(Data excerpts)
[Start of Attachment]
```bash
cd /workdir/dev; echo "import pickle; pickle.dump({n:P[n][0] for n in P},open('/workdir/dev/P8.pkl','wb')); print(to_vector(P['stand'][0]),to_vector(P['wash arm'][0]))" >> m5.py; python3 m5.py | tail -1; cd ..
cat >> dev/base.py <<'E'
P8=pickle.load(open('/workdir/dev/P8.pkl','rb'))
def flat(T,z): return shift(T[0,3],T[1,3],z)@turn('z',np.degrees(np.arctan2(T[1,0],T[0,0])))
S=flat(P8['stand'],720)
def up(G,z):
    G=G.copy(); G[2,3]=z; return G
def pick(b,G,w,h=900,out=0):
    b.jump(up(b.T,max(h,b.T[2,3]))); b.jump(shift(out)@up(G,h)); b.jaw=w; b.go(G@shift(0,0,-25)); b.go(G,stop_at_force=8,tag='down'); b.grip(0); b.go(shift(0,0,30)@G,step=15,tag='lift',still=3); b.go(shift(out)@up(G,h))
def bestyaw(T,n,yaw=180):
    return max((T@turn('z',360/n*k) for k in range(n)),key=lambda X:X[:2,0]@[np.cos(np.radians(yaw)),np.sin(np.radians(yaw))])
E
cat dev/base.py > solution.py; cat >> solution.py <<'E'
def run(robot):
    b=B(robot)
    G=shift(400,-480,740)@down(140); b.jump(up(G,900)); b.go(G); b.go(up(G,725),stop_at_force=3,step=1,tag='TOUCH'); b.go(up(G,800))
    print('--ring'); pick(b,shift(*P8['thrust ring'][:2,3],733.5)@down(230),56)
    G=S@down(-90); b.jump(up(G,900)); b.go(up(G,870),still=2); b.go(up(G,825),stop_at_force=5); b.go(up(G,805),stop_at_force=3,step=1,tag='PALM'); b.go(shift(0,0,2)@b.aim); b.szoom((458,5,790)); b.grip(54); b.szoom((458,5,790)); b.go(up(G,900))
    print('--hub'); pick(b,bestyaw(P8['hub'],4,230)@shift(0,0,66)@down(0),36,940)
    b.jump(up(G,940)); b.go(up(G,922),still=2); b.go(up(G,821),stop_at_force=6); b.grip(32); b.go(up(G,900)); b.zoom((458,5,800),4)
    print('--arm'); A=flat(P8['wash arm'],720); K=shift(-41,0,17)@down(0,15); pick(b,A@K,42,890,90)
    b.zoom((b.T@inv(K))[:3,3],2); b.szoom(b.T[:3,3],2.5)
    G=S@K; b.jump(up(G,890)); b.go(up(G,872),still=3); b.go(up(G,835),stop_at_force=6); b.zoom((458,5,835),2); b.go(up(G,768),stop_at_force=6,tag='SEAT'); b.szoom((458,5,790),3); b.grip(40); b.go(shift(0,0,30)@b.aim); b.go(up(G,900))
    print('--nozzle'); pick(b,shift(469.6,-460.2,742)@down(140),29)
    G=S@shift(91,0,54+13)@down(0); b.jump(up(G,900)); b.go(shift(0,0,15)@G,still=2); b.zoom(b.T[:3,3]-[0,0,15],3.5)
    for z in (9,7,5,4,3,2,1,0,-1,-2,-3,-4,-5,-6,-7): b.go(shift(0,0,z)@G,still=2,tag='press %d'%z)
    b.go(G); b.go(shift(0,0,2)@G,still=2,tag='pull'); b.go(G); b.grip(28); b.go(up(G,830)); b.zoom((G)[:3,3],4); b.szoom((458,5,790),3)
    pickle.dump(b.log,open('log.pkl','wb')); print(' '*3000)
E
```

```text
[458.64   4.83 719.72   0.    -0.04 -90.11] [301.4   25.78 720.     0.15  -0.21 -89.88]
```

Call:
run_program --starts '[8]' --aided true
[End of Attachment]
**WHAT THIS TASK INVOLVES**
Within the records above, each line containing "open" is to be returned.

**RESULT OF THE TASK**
cd /workdir/dev; echo "import pickle; pickle.dump({n:P[n][0] for n in P},open('/workdir/dev/P8.pkl','wb')); print(to_vector(P['stand'][0]),to_vector(P['wash arm'][0]))" >> m5.py; python3 m5.py | tail -1; cd ..
P8=pickle.load(open('/workdir/dev/P8.pkl','rb'))
    pickle.dump(b.log,open('log.pkl','wb')); print(' '*3000)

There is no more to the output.